Replicating Stockton's success
In its upcoming basic-income pilot, Pittsburgh plans to distribute $500 per month to 200 residents for 24 months. In a Tuesday press call, Mayor Bill Peduto said the recipients will be 100 lower-income families and 100 lower-income families led by Black women. The pilot will investigate how the money reduces racial, gender, and economic disparities.
Columbia's program, meanwhile, is expected to distribute $500 per month to 100 Black fathers for 24 months. The payments will be loaded onto a debit card. Mayor Stephen Benjamin said the pilot could launch early next year.
For the most part, the new trials intend to mirror what Tubbs did in Stockton. Data from last year showed that Stockton's basic-income recipients primarily used the money to buy groceries and pay their bills. Many said it improved their quality of life.
"I don't think I'd be here today if it wasn't for the SEED program," Laura Kidd-Plummer, a participant in Stockton's basic-income pilot, said on the call. She was displaced by a fire in October 2019 and didn't have a permanent residence until May.
But Tubbs lost his reelection bid in November, and the program expires in January.
"As someone who has always been kind of out there and first and taking risks, those things cost political capital," Tubbs said. "So much of the game of politics is self-preservation, so to have these mayors take this risk and say, 'You know what, even if I get backlash, even if people don't like it, even if I can't help everyone, even if I could possibly lose reelection, this idea is worth fighting for, and my constituents are worth fighting for,' it makes me incredibly inspired."
Pushing for a national basic-income policy
Tubbs' long-term goal is to make basic income a national policy.
"Our social safety net needs to upgrade from 1935," he said. "The 21st century New Deal has to be an income floor. COVID-19 has just made that very clear when you look at the impacts on loss of wages, on folks who are unemployed."
Critics of basic income, however, argue that cash stipends reduce the incentive for people to find jobs and may encourage frivolous purchases. Some consider the idea of monthly stipends too radical, though the origin of basic income dates back to the 16th century.
Tubbs said unemployment insurance and social security were also seen as radical during the New Deal era, but were necessitated by economic crisis. He thinks the same could happen as a result of the current pandemic, though it will depend on politicians' willingness to reach across the aisle.
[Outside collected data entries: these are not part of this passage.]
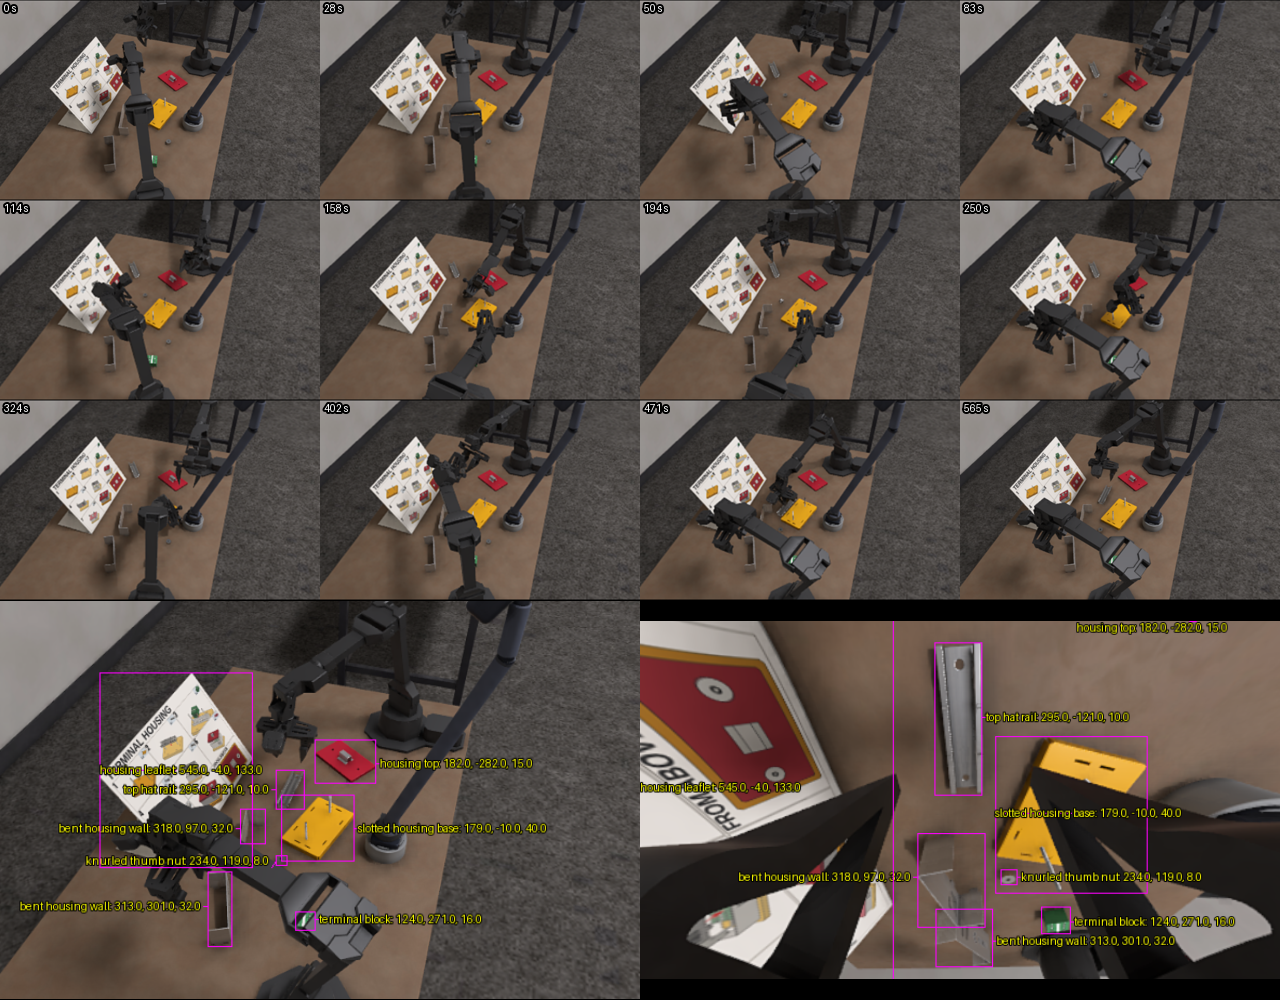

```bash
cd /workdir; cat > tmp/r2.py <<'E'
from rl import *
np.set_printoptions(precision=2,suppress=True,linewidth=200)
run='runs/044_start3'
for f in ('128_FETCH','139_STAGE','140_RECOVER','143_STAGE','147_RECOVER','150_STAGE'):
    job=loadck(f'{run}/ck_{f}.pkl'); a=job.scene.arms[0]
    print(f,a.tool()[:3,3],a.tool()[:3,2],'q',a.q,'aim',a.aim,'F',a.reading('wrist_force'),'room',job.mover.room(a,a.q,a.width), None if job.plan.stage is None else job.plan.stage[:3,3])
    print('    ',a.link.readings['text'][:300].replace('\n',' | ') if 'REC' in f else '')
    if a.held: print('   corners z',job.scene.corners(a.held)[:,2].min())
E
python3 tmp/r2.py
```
No Republican mayor has joined Mayors for a Guaranteed Income yet - and interest in the policy skews heavily Democratic. Former presidential candidate Andrew Yang, a democrat, made basic income a prominent part of his campaign platform, pledging to give $1,000 a month to every adult US citizen over 18.
Tubbs, however, thinks it's possible to enact national policies that would give the vast majority of Americans an income floor - money that's guaranteed, no matter how the economy performs.
"If we can't act in this moment, then I have to question our ability to act, because literally the bottom is out," Tubbs said. "This is ground zero."